Further extensive research and better educational tools are required to find the optimal CBD dosage for each individual, but there are existing studies that can help narrow down the best CBD dosages for certain ailments and medical conditions. The Mayo Clinic released a review that can be used as a starting point for THC and CBD dosage measurements for various ailments.  It combines scientific research, publications, and expert opinions. Their review suggests it might be helpful for new users to start with a dose of 2.5 – 10mg of CBD to reduce anxiety or 160mg for inflammation.
Finding the ideal CBD dosage depends on several factors. Everything from the individual’s weight, diet, metabolism to their prescription medications, genetics, and medical condition need to be considered, as well as the formulation and quality of the CBD that they are taking. Because of this, it is difficult to develop universal dosage guidelines that will work for everyone, but generalized starting points are easily adapted to fit individual needs. New users should always start with a lower dose and slowly titrate more into their systems until optimal relief is found.

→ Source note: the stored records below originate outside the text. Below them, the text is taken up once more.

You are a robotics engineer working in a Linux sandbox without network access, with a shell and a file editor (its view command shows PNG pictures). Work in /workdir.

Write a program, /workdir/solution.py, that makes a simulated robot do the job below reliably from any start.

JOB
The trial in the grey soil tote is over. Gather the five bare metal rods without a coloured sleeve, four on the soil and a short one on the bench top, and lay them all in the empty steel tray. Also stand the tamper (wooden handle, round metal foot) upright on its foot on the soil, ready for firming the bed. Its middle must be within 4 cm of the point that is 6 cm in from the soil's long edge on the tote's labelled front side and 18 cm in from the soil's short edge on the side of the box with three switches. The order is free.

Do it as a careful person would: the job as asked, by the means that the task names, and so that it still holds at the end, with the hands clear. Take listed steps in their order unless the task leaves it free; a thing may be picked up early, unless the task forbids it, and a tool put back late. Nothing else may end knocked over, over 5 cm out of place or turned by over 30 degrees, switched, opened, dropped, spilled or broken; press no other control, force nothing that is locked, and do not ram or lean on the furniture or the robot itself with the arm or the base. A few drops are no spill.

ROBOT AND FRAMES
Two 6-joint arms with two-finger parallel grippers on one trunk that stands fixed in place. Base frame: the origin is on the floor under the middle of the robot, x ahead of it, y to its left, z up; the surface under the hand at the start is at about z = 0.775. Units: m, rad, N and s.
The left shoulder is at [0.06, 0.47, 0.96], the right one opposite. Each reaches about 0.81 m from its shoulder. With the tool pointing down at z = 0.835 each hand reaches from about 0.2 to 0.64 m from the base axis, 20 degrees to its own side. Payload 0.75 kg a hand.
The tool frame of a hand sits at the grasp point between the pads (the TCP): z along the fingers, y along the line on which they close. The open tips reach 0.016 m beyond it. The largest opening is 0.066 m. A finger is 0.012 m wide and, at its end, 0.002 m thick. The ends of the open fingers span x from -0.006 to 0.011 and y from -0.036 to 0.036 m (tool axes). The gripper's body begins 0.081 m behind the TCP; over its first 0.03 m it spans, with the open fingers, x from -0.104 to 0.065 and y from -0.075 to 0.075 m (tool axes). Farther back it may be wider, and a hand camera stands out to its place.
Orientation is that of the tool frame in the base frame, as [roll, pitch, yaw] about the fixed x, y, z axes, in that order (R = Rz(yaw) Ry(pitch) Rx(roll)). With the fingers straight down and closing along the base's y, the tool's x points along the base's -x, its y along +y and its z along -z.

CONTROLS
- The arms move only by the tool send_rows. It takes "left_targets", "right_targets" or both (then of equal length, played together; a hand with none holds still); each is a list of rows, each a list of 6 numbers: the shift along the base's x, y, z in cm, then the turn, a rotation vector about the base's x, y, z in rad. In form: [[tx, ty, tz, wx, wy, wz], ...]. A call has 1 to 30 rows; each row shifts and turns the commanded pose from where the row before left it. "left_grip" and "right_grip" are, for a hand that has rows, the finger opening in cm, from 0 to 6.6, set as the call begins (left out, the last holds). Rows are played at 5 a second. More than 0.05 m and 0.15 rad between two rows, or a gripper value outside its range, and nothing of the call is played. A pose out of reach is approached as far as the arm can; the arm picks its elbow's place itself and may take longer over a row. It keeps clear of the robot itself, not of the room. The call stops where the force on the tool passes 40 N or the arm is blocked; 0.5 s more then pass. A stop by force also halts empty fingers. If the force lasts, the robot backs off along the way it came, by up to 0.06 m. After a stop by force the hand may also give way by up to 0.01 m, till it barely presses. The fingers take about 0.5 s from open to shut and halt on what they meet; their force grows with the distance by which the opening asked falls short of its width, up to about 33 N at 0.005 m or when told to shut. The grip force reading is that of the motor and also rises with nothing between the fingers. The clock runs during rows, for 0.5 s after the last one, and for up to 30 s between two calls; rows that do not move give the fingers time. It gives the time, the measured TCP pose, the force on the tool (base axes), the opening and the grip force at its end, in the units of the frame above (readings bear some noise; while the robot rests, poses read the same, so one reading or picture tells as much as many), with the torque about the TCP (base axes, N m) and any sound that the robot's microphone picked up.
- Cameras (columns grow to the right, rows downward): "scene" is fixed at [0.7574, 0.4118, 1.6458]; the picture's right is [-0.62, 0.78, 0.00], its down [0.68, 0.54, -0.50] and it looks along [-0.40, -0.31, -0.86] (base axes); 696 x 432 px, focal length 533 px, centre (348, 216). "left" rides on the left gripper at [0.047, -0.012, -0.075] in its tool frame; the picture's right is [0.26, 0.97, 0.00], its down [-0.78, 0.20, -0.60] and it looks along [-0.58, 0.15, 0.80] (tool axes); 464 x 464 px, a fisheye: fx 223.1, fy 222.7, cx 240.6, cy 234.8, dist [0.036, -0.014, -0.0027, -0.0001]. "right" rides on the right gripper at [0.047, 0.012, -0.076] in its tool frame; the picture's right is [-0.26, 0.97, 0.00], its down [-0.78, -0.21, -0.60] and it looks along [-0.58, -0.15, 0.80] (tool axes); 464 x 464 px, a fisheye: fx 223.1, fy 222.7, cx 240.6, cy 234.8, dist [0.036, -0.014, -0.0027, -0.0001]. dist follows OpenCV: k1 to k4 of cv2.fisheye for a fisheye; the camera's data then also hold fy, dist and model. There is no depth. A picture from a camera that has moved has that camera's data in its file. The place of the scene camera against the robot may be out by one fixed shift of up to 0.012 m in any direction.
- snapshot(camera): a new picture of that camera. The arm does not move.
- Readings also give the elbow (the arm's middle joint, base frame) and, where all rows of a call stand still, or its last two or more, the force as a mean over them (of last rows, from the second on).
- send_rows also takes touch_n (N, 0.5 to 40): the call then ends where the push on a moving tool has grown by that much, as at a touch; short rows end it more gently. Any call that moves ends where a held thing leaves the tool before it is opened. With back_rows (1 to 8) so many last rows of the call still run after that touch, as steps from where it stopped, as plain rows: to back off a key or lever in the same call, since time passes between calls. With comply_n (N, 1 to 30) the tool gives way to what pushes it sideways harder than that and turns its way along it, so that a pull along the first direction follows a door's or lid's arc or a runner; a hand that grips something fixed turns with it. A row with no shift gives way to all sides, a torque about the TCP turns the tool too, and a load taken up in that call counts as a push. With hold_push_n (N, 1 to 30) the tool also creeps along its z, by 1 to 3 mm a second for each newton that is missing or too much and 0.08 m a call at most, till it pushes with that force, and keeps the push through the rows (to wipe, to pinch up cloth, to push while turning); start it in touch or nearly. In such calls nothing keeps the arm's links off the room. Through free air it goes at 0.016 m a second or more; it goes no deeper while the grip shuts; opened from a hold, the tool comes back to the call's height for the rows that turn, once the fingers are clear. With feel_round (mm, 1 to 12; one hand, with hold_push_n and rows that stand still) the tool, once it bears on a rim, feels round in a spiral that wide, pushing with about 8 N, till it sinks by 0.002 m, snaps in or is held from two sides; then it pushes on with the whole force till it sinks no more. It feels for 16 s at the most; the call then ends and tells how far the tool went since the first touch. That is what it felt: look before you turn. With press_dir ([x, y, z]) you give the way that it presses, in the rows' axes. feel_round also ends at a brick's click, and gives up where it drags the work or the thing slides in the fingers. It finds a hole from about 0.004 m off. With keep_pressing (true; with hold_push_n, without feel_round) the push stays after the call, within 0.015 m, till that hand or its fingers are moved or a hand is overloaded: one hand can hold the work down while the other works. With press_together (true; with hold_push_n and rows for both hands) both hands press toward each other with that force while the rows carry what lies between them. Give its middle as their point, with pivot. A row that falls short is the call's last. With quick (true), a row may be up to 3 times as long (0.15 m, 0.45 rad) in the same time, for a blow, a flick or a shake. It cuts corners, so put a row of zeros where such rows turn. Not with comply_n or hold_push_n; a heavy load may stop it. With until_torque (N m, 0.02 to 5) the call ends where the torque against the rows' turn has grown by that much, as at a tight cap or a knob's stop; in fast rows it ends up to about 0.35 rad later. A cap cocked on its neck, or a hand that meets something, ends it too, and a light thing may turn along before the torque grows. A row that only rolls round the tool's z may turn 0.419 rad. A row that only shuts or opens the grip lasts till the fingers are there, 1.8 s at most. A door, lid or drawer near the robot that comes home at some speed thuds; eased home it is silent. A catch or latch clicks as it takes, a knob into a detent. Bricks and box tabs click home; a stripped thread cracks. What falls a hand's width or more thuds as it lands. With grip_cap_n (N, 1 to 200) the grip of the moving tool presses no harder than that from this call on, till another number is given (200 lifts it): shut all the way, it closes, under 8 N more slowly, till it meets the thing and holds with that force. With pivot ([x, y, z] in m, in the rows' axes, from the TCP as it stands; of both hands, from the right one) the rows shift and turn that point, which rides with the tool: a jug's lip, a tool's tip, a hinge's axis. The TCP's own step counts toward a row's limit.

The type of intake method will also determine the desired dose. When administering CBD oil, the dropper in the bottle and milligrams listed on the bottle can be used to get an accurate measurement. The right amount will be subject to the desired CBD dosage and product serving size. CBD capsules will be individually dosed, typically in 5mg-50mg ranges, making it simple to consistently take the same amount of CBD every time it is ingested.
The dosage of CBD must be individually determined. Many factors come into play, it include one’s overall health, diet, stress levels, exercise routine, sleep patterns, and genetics.
Dosage variables to consider are cannabis experience, the time of day, and preventive dosing if tolerance is too high.
It is always best to consult with your Florida Medical Marijuana Doctor before starting a CBD regimen. But, there are a few common dosage strategies that might work for you such as:
- Starting by taking only one dropper of a low-dose CBD on a day in which you don’t have to be alert or drive a car. It’s important to see how you feel as everyone reacts differently and a typical starting dose might be too intense.
- If the desired effect is not found, but everything else goes well, increase the amount of times you take CBD per day. For example, take one in the morning and one in the evening.
- If you don’t experience any change, then increase the milligram dosage at a slow rate and see how you feel.
- If no effect occurs but side effects set in, it may be that a different route of administration (vape, topical, etc.) is needed.
Cannabidiol is a safe and forgiving medicine. Figuring out how to make the most of its health-enhancing properties may involve some trial and error. So if you’re new to CBD medicine or if you’re seeking to improve your therapeutic routine, remember to always start low and go slow.